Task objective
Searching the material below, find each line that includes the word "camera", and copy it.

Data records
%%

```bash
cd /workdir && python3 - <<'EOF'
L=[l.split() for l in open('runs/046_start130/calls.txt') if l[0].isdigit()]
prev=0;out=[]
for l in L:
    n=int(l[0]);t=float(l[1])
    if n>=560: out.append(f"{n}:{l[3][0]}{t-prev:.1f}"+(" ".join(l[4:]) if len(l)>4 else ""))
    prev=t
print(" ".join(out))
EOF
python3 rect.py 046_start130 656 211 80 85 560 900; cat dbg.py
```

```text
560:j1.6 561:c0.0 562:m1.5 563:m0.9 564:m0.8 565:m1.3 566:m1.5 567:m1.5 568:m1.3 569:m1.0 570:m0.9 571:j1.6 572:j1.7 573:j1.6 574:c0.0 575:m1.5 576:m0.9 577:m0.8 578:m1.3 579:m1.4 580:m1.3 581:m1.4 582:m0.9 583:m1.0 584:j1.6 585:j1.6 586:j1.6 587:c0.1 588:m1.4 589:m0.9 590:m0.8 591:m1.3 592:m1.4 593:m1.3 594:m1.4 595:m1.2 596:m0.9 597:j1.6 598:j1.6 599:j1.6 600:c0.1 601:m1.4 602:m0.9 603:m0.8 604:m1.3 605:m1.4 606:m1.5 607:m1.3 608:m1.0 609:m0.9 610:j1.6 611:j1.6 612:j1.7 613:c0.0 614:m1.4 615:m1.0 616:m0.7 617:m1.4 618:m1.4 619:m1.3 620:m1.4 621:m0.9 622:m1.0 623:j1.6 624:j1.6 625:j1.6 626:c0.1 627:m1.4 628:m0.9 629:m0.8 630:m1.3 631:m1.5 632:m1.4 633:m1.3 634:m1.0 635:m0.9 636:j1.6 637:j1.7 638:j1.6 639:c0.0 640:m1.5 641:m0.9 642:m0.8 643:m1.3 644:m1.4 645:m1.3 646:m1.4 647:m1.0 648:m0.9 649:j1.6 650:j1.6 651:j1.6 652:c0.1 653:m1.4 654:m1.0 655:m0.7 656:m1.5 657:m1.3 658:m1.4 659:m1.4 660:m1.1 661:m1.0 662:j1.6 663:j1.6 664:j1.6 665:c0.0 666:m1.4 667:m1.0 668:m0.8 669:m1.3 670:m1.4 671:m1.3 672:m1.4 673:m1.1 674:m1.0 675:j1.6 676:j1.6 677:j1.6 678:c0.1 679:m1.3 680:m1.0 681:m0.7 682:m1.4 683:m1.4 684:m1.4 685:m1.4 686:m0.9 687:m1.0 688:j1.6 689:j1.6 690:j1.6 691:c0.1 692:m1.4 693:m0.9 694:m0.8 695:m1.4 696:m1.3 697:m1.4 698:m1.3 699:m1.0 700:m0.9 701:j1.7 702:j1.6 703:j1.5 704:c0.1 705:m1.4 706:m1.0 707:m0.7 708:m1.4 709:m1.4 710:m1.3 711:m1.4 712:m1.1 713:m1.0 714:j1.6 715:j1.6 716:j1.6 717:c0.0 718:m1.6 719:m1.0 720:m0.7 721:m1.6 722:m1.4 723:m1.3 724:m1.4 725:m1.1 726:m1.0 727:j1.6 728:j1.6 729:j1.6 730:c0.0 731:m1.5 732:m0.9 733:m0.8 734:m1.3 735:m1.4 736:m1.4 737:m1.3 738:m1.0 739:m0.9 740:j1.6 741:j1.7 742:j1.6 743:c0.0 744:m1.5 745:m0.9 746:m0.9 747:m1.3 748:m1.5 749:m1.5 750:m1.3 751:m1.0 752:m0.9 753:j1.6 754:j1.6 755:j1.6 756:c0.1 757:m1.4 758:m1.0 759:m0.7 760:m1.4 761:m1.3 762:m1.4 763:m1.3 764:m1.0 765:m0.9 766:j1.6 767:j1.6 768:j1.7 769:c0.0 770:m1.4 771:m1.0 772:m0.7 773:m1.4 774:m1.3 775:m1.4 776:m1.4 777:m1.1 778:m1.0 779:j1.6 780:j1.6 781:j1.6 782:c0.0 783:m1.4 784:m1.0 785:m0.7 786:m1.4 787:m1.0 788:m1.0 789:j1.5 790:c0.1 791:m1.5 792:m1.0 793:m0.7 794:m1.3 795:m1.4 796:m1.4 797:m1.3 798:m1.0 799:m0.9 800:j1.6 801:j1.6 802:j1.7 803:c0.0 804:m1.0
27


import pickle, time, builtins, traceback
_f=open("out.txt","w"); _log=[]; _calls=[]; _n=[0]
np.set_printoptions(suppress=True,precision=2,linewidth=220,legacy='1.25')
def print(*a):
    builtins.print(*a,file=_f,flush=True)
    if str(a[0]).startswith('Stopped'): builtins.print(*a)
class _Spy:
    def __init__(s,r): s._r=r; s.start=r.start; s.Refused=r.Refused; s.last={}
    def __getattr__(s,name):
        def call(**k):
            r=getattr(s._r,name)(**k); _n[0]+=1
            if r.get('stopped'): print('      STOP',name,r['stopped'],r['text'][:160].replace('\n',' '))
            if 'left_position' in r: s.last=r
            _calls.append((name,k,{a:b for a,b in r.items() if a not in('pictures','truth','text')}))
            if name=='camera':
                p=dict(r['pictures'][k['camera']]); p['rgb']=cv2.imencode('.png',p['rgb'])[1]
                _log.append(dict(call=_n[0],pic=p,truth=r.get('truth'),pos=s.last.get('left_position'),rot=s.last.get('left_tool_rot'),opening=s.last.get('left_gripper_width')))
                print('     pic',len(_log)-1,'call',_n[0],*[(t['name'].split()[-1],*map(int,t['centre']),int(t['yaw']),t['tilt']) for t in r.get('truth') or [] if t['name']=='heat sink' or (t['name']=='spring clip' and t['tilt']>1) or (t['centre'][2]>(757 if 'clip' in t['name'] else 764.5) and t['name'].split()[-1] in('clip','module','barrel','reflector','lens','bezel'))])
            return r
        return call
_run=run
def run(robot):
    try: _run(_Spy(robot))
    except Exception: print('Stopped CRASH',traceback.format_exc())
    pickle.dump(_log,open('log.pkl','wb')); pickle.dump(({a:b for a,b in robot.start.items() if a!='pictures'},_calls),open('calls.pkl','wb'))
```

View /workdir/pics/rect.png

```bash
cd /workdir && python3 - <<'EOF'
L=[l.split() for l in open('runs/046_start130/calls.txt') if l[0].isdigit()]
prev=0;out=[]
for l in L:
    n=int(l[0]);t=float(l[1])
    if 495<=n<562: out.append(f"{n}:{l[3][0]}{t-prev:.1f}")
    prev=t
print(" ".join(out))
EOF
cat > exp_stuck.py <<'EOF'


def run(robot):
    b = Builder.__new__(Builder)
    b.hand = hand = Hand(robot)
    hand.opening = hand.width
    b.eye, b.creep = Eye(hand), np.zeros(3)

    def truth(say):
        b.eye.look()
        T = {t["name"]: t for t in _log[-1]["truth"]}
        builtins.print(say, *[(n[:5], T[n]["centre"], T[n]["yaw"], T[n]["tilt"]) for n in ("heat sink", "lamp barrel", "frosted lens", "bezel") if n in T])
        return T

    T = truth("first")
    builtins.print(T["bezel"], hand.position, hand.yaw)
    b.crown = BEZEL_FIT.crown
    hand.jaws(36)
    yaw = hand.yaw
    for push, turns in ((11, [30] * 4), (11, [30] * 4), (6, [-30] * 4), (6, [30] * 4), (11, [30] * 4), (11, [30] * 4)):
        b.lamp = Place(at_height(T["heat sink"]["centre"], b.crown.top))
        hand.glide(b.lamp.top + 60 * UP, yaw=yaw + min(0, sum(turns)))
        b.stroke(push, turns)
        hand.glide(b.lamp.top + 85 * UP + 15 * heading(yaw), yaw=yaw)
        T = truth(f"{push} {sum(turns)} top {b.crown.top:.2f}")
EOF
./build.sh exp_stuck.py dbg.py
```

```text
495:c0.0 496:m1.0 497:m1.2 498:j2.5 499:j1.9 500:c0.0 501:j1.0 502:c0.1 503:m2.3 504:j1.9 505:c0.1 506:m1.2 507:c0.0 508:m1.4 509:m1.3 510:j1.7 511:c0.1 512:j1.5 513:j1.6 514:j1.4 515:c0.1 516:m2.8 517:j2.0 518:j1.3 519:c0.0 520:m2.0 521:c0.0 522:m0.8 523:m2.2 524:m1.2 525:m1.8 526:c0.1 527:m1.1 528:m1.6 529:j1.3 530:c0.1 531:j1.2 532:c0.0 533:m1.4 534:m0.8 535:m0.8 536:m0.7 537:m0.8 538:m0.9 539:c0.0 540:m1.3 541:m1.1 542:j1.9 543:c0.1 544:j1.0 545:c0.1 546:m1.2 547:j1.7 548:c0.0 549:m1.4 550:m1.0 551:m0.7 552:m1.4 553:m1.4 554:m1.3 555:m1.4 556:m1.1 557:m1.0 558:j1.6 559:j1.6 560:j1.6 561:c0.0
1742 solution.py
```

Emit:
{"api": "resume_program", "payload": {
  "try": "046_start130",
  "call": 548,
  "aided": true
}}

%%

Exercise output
            if name=='camera':
                p=dict(r['pictures'][k['camera']]); p['rgb']=cv2.imencode('.png',p['rgb'])[1]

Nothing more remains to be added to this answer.